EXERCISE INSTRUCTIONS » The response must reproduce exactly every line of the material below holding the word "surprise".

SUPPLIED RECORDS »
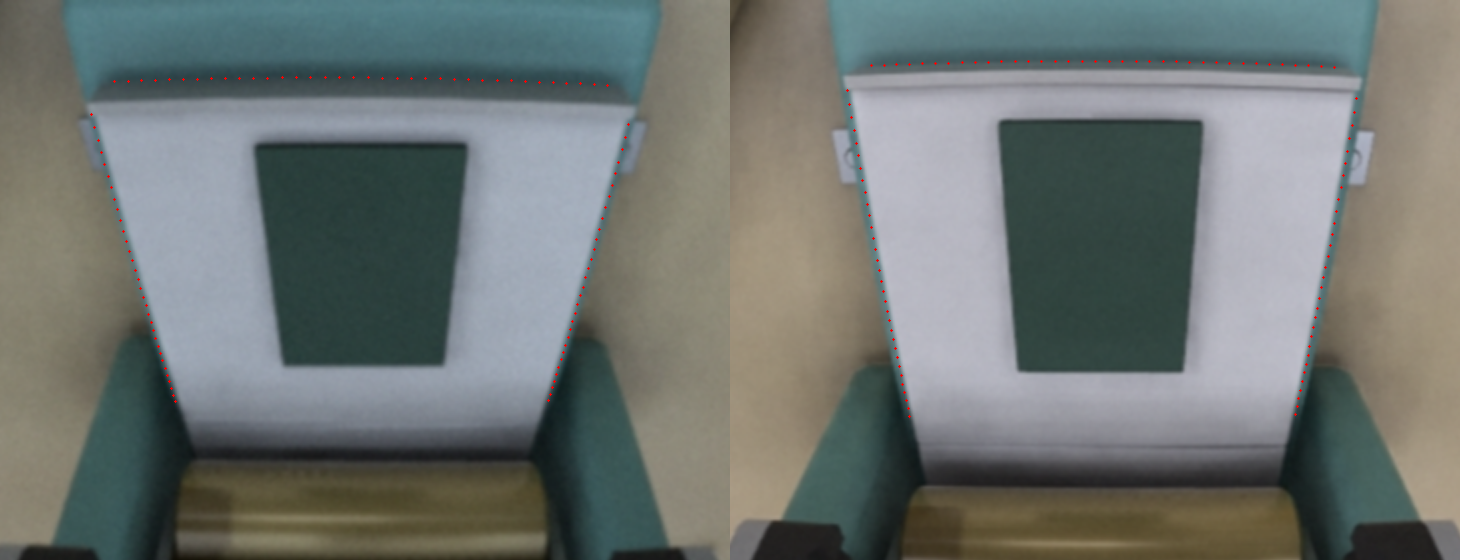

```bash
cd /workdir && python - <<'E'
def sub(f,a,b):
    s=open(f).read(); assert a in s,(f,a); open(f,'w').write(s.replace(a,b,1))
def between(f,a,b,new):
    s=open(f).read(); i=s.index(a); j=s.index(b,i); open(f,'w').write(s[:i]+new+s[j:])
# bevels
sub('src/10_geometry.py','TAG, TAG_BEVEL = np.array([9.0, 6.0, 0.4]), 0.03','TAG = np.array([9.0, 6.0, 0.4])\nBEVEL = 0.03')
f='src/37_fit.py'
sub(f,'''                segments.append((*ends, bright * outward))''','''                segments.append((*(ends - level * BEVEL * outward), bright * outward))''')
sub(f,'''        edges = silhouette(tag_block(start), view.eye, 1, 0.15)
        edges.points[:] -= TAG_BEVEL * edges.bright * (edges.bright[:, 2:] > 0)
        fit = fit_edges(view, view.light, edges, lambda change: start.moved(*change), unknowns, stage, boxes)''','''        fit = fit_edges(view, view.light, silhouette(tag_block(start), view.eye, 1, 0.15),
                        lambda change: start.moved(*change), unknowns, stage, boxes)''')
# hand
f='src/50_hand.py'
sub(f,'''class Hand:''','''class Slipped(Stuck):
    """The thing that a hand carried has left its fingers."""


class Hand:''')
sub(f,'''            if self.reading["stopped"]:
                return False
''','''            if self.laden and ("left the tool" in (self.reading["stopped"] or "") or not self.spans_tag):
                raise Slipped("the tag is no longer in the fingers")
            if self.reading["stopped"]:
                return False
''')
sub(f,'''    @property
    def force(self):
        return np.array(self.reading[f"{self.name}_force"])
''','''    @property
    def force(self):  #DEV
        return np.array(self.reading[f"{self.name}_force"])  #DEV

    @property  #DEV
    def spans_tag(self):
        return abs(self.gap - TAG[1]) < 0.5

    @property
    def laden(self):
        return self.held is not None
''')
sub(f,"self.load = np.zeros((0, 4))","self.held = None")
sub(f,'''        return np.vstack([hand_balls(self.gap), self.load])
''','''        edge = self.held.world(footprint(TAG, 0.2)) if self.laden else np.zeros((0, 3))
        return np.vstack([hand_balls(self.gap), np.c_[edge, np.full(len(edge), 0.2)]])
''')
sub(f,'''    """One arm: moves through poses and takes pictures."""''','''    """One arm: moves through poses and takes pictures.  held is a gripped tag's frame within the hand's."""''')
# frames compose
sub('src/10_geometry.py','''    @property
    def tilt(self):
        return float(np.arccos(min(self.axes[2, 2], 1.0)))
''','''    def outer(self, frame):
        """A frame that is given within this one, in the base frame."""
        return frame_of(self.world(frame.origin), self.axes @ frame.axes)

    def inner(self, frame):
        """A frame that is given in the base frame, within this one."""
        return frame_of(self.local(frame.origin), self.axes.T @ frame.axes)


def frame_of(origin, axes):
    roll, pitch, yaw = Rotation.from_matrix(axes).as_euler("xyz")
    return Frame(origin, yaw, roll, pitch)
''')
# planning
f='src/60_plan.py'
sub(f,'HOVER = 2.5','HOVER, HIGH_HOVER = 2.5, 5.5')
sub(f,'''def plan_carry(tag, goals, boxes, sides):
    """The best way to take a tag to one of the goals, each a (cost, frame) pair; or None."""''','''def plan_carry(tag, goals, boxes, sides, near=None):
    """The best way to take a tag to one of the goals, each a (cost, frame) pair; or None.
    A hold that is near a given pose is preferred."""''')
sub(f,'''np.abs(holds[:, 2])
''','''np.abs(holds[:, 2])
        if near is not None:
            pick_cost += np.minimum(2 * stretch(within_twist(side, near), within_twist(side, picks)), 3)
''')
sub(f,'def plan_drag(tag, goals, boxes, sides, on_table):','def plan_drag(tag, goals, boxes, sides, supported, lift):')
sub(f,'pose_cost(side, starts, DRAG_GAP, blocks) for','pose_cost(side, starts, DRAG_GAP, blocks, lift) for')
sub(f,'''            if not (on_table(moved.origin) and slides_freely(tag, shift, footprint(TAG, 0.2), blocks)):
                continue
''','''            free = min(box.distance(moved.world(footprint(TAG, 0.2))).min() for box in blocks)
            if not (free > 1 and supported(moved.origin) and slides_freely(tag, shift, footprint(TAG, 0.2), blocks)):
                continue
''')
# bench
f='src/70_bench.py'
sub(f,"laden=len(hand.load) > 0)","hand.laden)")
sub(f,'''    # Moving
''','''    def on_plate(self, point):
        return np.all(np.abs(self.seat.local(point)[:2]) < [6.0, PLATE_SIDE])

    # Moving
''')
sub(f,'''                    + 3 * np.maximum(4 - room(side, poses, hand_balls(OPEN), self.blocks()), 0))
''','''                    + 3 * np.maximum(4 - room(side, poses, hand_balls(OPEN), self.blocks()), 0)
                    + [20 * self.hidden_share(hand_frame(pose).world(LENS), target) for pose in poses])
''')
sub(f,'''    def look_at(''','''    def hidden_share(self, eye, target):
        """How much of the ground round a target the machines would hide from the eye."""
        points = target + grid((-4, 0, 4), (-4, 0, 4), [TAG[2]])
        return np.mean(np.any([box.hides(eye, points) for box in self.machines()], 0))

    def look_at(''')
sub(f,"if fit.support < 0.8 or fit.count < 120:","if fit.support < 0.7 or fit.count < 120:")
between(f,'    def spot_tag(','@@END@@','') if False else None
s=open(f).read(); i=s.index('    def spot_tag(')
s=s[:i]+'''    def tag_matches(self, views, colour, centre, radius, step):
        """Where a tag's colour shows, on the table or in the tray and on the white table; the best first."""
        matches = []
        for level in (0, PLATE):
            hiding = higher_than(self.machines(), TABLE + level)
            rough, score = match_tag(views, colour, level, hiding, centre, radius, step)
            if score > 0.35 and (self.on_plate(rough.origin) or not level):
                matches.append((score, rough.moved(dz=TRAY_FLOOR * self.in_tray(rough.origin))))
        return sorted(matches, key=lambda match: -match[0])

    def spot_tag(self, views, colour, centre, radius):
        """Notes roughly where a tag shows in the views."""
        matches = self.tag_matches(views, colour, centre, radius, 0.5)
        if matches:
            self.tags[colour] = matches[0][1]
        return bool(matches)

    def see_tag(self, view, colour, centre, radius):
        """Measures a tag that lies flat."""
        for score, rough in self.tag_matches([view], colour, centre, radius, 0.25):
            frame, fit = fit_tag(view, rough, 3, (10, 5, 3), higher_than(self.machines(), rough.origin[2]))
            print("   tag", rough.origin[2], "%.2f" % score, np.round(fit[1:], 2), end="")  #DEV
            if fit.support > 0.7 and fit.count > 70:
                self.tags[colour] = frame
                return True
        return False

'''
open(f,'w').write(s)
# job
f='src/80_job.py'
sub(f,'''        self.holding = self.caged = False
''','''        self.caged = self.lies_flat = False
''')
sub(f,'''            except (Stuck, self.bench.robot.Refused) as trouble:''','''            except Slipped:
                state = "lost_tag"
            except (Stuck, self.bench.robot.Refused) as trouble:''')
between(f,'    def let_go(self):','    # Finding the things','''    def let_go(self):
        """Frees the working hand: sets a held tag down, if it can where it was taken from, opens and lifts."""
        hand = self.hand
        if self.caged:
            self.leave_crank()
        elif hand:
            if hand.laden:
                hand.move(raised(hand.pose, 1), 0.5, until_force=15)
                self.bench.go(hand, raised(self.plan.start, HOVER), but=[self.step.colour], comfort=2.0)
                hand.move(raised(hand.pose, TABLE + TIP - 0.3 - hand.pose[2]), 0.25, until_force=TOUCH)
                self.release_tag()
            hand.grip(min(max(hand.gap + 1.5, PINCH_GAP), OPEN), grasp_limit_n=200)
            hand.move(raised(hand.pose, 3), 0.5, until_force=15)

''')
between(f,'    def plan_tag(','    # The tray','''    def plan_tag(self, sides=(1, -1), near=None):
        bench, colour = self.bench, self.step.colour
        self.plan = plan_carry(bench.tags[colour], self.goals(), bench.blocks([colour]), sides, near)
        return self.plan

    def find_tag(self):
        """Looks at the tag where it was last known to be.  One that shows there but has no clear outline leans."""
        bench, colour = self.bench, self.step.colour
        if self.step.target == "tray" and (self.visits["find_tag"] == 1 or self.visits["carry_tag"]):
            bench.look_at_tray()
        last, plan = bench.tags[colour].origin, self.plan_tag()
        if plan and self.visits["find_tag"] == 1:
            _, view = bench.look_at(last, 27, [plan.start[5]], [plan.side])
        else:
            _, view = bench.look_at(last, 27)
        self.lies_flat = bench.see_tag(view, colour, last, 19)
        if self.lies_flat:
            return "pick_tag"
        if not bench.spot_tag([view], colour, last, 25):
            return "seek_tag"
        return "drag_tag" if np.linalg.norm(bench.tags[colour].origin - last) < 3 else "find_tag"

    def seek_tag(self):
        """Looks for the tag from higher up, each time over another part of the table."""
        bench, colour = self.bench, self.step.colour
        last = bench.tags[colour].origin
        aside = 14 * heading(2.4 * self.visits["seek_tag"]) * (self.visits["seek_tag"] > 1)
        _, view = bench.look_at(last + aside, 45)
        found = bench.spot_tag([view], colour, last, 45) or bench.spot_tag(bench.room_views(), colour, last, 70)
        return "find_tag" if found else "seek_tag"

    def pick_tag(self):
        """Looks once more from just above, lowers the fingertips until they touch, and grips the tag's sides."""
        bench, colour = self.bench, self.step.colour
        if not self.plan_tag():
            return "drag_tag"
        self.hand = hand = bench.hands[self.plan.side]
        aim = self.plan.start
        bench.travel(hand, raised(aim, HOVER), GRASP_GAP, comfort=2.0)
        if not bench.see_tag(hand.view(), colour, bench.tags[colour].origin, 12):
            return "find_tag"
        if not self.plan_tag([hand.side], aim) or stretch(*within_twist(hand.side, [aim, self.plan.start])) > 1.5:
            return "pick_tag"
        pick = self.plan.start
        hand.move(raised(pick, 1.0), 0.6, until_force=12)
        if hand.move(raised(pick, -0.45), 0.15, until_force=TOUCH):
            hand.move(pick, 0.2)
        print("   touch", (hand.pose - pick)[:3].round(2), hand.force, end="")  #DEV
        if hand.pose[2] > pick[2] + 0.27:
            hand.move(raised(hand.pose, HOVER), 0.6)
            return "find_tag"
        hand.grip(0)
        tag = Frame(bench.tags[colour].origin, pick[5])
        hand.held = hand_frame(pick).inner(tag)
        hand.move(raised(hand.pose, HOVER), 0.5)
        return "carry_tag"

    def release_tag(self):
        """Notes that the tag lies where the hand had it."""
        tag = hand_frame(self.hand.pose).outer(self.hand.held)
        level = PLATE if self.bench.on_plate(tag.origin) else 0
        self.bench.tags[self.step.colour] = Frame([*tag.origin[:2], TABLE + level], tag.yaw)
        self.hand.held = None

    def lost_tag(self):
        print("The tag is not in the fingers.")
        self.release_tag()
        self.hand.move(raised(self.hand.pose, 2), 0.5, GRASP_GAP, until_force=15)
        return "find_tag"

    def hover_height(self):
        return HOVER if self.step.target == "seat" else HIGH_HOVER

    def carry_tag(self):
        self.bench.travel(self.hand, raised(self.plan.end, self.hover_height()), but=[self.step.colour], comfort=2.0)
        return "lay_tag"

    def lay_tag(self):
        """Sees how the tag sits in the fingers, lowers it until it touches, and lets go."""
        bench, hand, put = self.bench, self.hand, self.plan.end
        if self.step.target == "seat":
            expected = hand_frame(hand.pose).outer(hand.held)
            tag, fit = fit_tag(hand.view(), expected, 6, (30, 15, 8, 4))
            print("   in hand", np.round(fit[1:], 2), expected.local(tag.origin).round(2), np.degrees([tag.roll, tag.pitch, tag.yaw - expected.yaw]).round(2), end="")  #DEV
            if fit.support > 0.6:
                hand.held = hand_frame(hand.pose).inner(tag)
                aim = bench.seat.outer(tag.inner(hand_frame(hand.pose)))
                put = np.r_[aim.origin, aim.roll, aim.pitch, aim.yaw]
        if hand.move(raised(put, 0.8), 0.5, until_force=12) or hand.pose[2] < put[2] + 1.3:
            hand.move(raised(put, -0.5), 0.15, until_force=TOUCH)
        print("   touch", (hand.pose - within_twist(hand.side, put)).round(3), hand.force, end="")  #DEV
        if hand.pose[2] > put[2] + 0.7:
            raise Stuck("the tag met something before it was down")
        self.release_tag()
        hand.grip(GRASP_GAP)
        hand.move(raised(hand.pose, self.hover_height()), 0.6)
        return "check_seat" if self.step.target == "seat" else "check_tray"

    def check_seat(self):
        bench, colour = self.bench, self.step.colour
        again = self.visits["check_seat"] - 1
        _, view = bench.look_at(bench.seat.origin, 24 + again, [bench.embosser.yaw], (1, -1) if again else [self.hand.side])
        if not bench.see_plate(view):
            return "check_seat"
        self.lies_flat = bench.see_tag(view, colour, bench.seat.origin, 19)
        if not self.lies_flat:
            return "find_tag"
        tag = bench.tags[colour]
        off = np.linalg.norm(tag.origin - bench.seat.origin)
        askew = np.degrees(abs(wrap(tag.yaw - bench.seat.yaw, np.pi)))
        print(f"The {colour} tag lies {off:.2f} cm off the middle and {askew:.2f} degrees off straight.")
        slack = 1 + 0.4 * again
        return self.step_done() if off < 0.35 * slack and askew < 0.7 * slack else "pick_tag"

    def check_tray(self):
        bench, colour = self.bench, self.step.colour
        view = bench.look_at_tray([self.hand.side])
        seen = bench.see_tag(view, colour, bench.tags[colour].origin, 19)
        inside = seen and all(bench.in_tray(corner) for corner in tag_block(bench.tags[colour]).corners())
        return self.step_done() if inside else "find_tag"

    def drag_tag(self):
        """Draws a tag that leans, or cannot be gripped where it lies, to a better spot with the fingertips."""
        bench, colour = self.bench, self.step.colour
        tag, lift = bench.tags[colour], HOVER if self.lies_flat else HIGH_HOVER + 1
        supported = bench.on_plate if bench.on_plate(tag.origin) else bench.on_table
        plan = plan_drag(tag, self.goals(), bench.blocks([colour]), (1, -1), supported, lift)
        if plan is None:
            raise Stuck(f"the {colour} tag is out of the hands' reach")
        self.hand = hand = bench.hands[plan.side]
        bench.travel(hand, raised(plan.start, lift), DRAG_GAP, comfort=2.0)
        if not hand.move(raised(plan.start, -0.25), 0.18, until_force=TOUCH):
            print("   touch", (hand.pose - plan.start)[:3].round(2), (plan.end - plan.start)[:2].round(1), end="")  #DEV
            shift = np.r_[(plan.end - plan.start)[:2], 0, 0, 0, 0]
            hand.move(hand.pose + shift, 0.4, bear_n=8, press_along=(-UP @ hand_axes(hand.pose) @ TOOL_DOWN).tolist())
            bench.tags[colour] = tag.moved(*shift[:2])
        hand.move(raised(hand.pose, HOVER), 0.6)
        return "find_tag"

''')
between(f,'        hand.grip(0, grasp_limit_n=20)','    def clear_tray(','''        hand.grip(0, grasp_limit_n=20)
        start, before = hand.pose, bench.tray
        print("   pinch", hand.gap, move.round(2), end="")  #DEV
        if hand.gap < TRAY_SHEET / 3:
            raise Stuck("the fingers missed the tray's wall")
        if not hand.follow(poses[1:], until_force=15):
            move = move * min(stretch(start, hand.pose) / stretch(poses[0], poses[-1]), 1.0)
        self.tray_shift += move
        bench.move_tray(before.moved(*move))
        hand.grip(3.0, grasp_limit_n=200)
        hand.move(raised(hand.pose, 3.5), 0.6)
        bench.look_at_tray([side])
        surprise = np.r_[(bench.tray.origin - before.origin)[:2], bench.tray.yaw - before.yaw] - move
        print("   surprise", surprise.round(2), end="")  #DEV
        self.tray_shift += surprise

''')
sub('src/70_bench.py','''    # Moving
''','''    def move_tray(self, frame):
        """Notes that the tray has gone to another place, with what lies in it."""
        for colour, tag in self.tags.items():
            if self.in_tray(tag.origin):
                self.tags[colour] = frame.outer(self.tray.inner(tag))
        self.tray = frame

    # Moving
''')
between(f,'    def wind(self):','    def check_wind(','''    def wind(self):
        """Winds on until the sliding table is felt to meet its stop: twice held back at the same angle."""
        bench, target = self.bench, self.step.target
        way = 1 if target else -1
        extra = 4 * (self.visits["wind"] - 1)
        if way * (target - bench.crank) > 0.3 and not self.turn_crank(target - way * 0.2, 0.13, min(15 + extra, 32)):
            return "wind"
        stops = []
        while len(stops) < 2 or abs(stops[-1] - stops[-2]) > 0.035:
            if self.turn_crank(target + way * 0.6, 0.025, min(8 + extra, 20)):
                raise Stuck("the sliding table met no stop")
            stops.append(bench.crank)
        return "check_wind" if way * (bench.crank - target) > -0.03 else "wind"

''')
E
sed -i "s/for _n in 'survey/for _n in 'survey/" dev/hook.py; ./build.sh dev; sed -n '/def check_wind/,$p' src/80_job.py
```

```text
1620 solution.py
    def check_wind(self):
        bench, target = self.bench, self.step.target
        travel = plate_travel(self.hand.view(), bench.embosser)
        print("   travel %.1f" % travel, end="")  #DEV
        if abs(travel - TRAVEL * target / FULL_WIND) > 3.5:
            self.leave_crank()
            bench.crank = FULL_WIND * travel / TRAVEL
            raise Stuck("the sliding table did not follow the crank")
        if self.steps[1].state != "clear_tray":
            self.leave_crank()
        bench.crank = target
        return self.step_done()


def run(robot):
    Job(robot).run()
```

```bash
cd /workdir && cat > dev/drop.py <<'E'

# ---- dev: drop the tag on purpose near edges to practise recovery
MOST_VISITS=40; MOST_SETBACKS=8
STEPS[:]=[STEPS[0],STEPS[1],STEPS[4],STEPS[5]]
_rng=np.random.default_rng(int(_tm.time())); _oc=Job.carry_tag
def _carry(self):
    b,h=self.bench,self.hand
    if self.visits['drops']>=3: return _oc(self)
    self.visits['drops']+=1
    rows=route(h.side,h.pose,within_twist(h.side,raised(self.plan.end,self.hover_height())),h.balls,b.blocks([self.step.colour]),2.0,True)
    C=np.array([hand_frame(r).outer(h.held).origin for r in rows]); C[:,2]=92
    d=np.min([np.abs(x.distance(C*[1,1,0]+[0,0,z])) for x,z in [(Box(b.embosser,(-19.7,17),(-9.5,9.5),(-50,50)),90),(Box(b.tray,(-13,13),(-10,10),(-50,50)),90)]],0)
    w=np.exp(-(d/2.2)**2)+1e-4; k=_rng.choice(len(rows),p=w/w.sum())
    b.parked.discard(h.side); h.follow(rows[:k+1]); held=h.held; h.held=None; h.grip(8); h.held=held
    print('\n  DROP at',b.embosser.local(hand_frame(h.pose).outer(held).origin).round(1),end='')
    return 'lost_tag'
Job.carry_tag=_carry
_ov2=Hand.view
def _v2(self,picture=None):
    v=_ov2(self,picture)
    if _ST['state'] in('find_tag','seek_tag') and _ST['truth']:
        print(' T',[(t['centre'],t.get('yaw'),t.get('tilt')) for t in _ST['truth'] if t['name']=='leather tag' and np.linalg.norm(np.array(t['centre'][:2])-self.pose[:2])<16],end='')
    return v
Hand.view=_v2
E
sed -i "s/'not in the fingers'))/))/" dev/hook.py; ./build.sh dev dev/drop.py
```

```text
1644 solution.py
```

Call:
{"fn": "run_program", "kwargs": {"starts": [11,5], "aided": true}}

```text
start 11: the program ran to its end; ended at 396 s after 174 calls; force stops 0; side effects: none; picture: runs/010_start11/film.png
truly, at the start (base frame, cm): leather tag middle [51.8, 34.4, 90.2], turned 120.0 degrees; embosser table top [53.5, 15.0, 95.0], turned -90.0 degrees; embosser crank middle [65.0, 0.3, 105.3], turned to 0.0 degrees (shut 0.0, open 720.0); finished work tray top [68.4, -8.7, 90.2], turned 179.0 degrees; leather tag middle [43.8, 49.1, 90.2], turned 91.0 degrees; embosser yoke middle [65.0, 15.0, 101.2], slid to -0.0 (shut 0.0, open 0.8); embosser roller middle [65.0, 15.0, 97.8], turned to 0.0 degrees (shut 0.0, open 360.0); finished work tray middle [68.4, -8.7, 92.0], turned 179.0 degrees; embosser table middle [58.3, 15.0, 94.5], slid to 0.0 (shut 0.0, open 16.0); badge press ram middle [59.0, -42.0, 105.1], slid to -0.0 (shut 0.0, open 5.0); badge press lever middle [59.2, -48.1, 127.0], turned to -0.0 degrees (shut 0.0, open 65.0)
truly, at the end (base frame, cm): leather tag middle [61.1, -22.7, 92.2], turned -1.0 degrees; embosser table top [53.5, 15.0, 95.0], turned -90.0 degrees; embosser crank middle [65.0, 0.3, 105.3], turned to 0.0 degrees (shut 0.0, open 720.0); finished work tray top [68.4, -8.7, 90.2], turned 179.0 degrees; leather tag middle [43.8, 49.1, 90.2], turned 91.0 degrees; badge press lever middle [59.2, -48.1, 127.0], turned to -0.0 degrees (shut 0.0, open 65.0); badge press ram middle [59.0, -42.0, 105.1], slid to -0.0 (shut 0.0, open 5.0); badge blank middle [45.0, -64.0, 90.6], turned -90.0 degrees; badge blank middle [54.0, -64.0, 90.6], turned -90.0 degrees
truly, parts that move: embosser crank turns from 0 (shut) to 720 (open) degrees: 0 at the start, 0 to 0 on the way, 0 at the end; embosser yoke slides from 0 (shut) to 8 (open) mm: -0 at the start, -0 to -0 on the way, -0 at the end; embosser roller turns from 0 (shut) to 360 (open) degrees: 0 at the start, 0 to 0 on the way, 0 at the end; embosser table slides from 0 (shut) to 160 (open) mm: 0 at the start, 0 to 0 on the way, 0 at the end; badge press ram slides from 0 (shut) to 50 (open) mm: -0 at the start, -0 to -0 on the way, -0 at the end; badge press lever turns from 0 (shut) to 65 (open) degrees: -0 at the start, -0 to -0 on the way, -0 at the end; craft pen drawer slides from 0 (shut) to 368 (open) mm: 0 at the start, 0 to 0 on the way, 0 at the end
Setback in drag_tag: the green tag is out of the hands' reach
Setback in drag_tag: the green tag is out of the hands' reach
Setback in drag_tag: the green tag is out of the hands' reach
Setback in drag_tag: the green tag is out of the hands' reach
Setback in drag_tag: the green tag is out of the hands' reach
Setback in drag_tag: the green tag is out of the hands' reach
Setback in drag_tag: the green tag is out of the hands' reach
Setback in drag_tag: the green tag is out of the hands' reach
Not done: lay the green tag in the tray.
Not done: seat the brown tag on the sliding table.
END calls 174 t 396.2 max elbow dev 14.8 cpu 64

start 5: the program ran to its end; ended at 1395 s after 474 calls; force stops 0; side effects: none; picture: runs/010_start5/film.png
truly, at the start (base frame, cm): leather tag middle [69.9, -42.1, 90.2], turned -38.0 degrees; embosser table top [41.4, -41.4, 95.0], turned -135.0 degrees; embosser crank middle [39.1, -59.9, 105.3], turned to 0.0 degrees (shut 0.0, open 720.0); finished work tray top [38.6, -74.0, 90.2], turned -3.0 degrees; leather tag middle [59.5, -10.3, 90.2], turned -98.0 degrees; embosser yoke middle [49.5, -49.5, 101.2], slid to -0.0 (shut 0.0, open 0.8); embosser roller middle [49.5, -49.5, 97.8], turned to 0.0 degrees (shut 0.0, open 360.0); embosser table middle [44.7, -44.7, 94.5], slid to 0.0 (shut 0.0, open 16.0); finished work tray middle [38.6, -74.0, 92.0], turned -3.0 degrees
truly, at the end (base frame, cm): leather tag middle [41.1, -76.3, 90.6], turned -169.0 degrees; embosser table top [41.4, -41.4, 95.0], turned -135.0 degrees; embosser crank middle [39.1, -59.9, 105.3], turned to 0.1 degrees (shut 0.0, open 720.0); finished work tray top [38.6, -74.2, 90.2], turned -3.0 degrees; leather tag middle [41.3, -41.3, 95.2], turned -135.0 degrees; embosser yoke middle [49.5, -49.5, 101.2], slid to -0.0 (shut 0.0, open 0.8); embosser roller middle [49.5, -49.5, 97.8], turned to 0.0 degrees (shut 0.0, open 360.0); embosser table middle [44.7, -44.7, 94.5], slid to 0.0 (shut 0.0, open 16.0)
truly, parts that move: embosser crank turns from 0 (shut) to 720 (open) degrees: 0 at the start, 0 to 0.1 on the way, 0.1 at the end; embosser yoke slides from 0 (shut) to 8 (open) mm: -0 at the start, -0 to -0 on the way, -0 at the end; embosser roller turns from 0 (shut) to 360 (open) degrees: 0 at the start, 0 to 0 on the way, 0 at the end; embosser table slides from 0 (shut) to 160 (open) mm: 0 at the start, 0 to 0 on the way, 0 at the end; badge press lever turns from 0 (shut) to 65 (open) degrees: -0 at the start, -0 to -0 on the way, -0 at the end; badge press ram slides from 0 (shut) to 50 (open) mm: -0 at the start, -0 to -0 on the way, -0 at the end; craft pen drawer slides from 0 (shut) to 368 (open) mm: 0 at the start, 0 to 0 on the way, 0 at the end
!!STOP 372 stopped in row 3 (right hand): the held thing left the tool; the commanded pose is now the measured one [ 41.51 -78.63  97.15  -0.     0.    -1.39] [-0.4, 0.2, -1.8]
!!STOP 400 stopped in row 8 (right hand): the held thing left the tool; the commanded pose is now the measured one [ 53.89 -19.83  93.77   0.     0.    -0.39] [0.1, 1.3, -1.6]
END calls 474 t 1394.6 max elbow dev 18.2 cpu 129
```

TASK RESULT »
        surprise = np.r_[(bench.tray.origin - before.origin)[:2], bench.tray.yaw - before.yaw] - move
        print("   surprise", surprise.round(2), end="")  #DEV
        self.tray_shift += surprise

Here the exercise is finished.